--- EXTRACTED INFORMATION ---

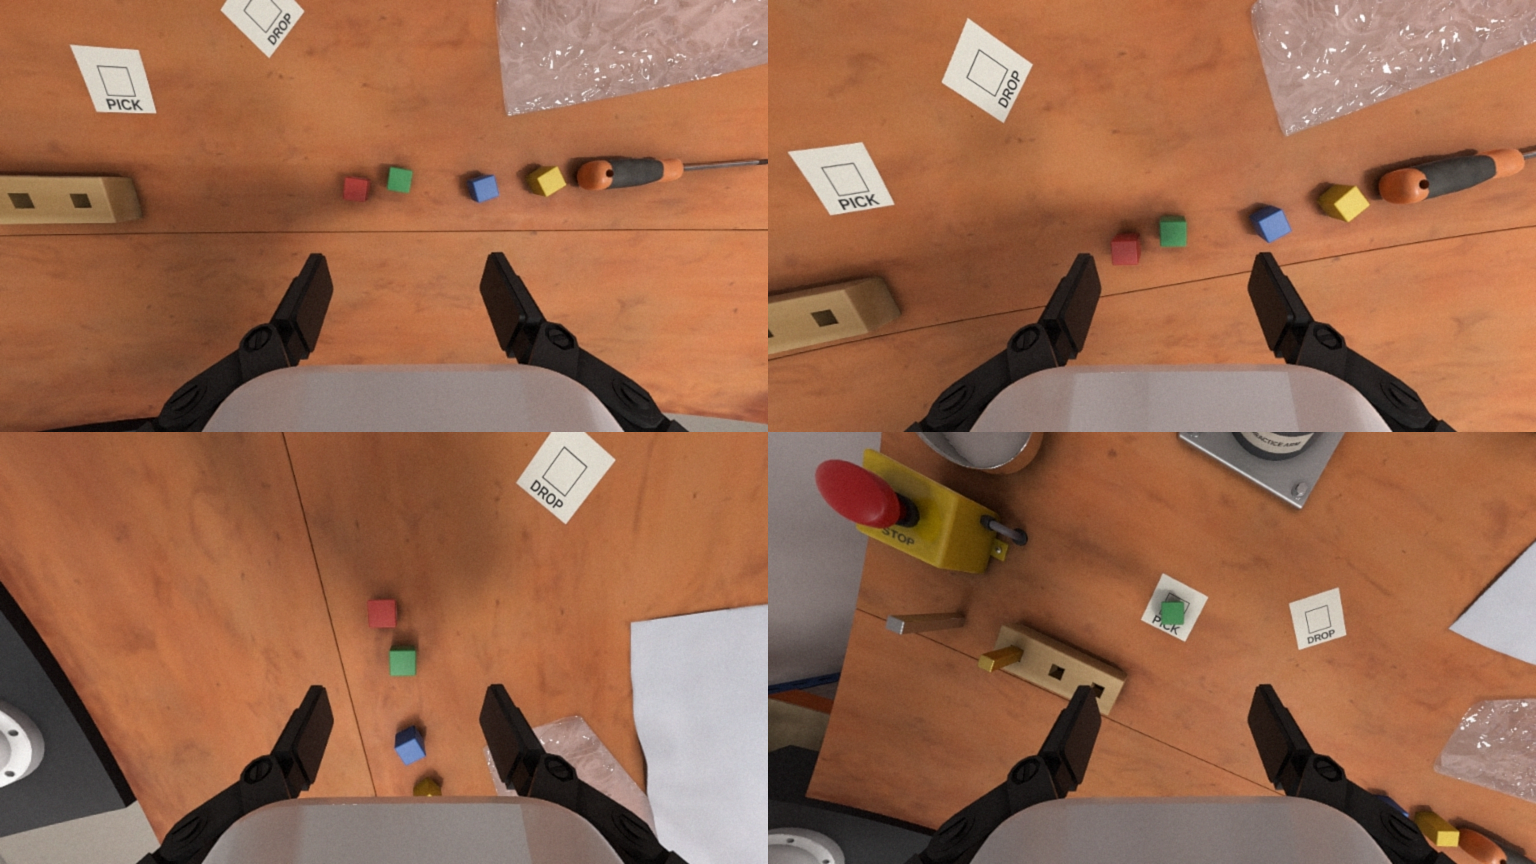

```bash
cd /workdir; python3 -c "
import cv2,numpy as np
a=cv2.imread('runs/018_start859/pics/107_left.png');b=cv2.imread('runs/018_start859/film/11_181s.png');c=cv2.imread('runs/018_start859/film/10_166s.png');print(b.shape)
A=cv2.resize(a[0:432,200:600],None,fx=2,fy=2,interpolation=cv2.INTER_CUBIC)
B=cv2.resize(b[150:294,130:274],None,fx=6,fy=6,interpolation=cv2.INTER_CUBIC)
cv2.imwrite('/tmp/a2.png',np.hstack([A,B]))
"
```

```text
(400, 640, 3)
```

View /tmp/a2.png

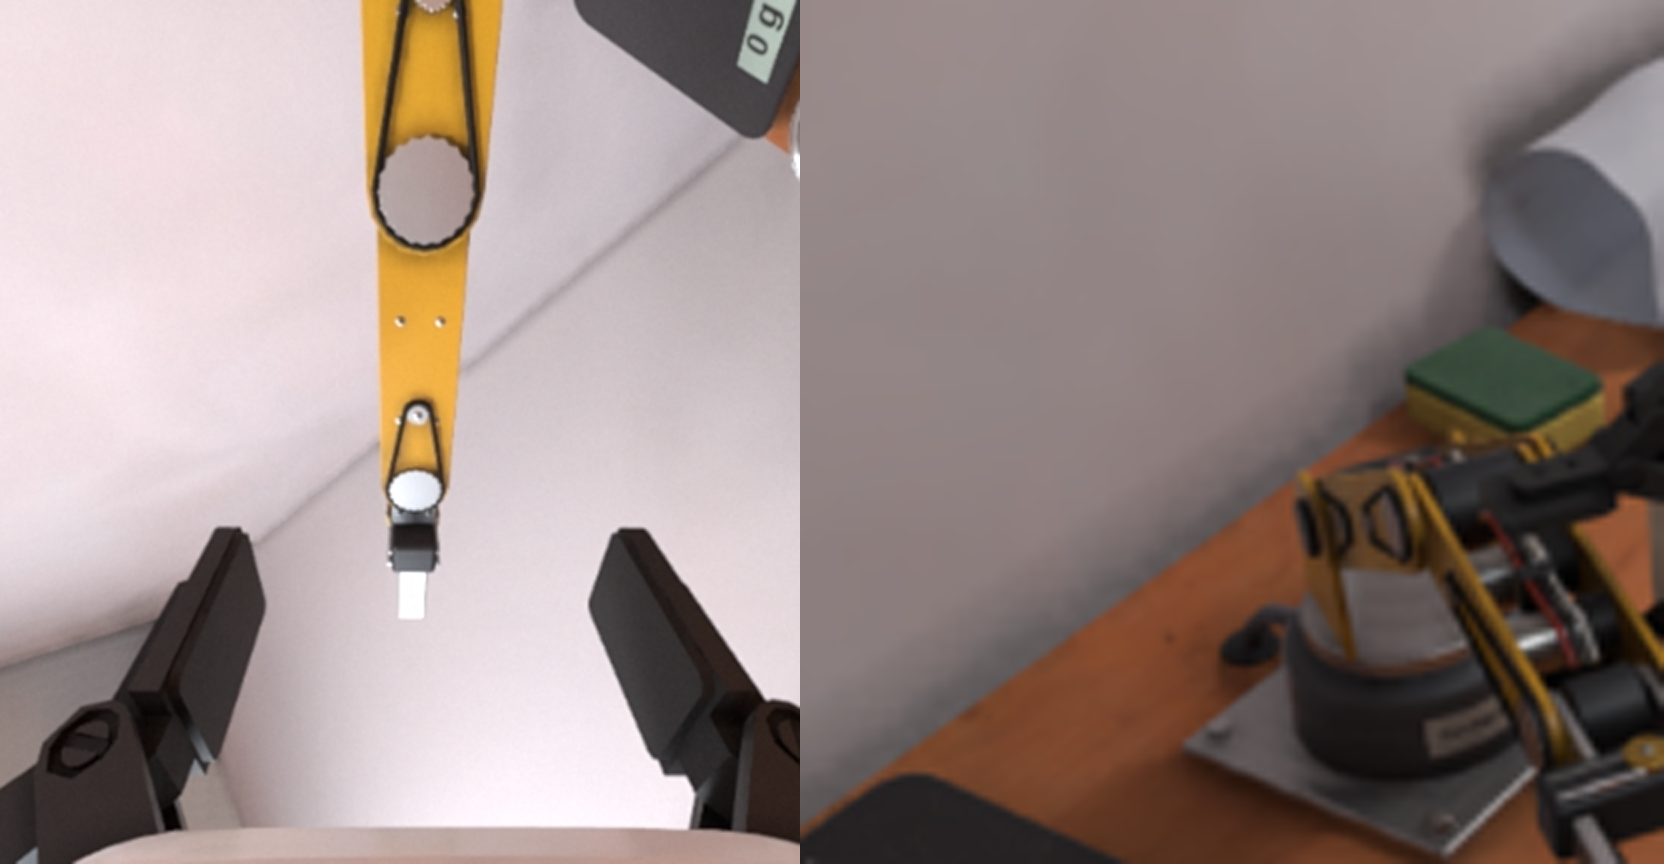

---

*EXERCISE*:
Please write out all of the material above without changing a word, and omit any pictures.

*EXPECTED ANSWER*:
```bash
cd /workdir; python3 -c "
import cv2,numpy as np
a=cv2.imread('runs/018_start859/pics/107_left.png');b=cv2.imread('runs/018_start859/film/11_181s.png');c=cv2.imread('runs/018_start859/film/10_166s.png');print(b.shape)
A=cv2.resize(a[0:432,200:600],None,fx=2,fy=2,interpolation=cv2.INTER_CUBIC)
B=cv2.resize(b[150:294,130:274],None,fx=6,fy=6,interpolation=cv2.INTER_CUBIC)
cv2.imwrite('/tmp/a2.png',np.hstack([A,B]))
"
```

```text
(400, 640, 3)
```

View /tmp/a2.png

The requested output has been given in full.